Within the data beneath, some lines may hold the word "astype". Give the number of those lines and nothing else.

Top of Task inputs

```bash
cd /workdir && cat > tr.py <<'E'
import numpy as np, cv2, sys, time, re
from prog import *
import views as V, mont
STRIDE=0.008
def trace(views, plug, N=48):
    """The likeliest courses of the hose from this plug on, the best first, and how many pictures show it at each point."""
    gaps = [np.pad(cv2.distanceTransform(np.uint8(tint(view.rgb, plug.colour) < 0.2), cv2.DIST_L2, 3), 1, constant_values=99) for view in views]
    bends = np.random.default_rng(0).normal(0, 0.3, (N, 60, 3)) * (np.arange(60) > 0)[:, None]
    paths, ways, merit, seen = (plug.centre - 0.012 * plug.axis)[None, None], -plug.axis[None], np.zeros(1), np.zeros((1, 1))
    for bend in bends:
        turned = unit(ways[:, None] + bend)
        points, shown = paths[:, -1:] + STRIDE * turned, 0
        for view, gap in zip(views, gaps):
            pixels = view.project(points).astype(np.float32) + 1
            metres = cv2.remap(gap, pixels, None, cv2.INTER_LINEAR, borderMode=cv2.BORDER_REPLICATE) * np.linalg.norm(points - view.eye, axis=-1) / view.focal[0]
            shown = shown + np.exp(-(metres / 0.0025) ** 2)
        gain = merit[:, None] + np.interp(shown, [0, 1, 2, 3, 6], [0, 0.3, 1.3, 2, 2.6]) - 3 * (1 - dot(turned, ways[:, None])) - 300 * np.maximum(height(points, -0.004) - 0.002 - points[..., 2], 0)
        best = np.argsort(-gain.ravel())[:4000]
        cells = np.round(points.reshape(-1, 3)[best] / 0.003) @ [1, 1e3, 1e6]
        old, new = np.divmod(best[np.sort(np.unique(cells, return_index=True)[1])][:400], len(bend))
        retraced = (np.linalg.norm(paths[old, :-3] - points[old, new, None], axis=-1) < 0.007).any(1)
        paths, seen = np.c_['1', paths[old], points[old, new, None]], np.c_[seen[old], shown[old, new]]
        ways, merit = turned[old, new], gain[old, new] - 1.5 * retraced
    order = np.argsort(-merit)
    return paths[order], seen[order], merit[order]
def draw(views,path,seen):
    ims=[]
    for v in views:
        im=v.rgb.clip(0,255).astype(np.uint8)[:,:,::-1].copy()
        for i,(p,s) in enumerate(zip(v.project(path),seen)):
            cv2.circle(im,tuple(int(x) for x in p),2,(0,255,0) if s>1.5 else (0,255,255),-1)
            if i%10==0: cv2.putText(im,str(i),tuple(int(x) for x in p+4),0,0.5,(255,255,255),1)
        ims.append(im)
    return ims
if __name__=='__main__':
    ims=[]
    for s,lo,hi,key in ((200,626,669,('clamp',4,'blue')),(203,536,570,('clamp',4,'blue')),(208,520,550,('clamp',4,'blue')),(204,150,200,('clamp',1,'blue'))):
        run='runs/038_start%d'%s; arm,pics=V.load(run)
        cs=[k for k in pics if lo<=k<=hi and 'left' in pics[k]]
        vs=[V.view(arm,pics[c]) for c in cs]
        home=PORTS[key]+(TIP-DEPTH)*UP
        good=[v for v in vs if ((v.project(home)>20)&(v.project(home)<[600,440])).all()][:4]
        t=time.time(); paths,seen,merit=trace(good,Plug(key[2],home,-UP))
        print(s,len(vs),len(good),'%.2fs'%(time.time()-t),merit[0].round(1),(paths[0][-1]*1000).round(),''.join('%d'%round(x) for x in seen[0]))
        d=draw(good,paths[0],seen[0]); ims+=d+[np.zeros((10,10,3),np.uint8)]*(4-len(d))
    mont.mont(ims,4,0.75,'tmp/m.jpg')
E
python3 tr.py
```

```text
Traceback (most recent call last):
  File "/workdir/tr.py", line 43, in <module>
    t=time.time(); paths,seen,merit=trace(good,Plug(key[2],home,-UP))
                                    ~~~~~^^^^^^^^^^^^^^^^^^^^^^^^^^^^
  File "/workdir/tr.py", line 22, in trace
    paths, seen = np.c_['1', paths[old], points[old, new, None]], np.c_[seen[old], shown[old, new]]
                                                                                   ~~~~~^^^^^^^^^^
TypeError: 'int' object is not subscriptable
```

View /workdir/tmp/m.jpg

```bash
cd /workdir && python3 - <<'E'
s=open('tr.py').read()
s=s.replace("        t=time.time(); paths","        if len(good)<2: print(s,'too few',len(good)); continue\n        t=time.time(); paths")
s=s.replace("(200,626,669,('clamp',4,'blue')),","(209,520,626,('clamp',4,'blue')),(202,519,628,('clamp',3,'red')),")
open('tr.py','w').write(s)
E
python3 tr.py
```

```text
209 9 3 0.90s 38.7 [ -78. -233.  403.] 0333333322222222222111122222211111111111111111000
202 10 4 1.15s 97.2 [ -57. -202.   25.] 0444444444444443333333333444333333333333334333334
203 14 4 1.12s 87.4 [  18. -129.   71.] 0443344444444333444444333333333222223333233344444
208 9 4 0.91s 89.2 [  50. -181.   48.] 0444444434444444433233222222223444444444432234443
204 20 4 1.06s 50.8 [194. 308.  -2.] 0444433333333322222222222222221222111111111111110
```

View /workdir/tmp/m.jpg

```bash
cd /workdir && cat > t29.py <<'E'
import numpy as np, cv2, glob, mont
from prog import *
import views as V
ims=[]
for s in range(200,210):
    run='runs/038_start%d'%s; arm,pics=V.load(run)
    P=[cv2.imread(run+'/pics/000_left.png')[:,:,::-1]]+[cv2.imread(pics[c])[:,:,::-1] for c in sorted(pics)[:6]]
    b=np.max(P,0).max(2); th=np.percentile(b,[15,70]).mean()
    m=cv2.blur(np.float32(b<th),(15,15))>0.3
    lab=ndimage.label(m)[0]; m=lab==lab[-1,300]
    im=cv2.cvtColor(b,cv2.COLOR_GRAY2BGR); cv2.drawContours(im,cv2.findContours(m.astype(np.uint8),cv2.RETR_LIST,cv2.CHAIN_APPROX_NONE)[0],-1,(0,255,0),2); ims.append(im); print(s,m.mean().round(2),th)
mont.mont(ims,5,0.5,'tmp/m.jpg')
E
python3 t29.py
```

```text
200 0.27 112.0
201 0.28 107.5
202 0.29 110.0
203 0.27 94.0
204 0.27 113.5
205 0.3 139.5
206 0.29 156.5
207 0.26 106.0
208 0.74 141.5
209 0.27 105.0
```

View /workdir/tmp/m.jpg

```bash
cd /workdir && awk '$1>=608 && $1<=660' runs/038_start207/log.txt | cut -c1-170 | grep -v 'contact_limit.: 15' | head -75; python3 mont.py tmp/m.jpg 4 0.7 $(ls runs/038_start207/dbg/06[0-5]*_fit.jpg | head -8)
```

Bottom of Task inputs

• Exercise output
3